Gesmas, the impenitent thief crucified with our Lord. In the apocryphal Gospel of Nicodemus, he is called Gestas. The penitent thief was Dismas, Dysmas, Demas, or Dumacus.

Three bodies on three crosses hang supine:
Dismas and Gesmas and the Power Divine.
Dismas seeks heaven, Gesmas his own damnation,
The Mid-one seeks our ransom and salvation.
   —E.C.B.: Translation of a Latin Charm.

Gessler (Albrecht), the brutal and tyrannical governor of Switzerland appointed by Austria over the three forest cantons. When the people rose in rebellion, Gessler insulted them by hoisting his cap on a pole, and threatening death to any one who refused to bow down to it in reverence. William Tell refused to do so, and was compelled to shoot at an apple placed on the head of his own son. Having dropped an arrow by accident, Gessler demanded why he had brought a second. “To shoot you,” said the intrepid mountaineer, “if I fail in my task.” Gessler then ordered him to be cast into Kusnacht Castle, “a prey to the reptiles that lodged there.” Gessler went in the boat to see the order executed, and as the boat neared land, Tell leapt on shore, pushed back the boat, shot Gessler, and freed his country from Austrian domination.—Rossini: Guglielmo Tell (1829). (See Egil, p. 316.)

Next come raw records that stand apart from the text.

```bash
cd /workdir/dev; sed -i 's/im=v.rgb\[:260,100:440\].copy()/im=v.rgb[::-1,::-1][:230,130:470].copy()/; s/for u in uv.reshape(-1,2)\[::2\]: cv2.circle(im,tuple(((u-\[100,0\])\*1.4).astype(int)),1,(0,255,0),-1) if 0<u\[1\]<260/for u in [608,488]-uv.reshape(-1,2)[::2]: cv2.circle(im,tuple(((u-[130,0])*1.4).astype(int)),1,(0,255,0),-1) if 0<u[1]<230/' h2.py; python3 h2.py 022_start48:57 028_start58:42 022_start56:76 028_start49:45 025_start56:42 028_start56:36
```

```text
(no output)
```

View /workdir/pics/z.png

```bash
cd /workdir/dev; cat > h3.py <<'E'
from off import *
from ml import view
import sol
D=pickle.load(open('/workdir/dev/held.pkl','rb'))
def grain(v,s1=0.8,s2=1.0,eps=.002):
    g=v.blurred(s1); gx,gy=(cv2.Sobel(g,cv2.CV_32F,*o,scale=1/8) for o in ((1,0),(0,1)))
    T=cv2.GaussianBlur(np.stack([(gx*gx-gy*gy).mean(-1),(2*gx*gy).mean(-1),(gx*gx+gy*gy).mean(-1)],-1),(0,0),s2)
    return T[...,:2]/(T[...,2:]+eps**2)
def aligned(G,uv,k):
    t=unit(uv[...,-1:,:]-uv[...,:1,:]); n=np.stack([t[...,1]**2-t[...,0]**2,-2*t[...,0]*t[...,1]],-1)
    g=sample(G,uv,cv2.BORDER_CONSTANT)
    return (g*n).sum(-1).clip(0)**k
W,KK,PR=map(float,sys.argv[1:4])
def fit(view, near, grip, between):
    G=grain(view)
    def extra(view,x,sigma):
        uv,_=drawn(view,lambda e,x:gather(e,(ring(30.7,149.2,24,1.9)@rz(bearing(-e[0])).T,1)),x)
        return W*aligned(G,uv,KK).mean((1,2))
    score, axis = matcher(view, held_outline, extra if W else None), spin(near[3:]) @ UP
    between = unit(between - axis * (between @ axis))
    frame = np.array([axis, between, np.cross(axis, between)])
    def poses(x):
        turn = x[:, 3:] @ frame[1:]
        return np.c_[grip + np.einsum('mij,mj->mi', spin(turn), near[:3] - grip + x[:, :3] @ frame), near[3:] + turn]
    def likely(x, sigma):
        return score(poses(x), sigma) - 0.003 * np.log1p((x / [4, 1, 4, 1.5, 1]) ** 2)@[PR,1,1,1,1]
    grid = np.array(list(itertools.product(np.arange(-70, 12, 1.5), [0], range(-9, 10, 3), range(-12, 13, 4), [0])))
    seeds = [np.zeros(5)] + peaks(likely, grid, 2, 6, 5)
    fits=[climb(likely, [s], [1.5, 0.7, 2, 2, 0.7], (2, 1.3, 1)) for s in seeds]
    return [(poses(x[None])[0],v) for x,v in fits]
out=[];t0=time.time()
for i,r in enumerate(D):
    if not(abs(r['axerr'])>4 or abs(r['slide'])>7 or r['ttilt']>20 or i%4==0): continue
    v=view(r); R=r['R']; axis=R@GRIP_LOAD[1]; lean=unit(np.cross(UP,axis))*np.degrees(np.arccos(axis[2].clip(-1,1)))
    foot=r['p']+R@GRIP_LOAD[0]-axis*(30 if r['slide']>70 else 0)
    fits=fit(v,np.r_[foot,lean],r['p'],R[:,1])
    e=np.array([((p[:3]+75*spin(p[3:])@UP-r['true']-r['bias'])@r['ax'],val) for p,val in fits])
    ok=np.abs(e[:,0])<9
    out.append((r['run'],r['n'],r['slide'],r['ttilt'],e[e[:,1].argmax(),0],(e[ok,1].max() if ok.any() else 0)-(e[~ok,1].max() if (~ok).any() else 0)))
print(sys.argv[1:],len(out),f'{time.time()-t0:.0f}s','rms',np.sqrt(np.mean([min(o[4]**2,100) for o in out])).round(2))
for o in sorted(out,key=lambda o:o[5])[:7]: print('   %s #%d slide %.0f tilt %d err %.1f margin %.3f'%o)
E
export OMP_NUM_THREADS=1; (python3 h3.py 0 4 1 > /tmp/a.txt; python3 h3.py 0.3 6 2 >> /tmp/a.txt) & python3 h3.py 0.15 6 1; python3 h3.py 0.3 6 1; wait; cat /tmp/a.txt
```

Gesta Romanorum, first published in 1473. The book is divided into 152 chapters, and is made up of old chronicles, lives of saints, Oriental apologies, and romantic inventions. The author is said to have been Helinandus. (See Hazlitt’s English Poetry, vol. i.)

Geta, according to sir Walter Scott, the representative of a stock slave and rogue in the new comedy of Greece and Rome (? Getês).

The principal character, upon whose devices and ingenuity the whole plot usually turns, is the Geta of the piece—a witty, roguish, insinuating, and malignant slave, the confidant of a wild and extravagant son, whom he aids in his pious endeavours to cheat a suspicious, severe, and griping father.—Sir W. Scott: The Drama.

Ghengis Khan, a title assumed by Tamerlane or Timour the Tartar (1336–1405).

Ghilan, a district of Persia, notoriously unhealthy, and rife with fever, ague, cholera, and plague. Hence the Persian proverb—

“Let him who is tried of life retire to Ghilan.”

Ghost (The), so graphically described by Defoe, was the apparition of Mrs. Veal, and the place referred to is Botathen, in Little Petherick, Cornwall.

The ghost of Mr. Dingley of Launceston, Cornwall, was described by [Dr.] John Ruddle or Ruddell (seventeenth century).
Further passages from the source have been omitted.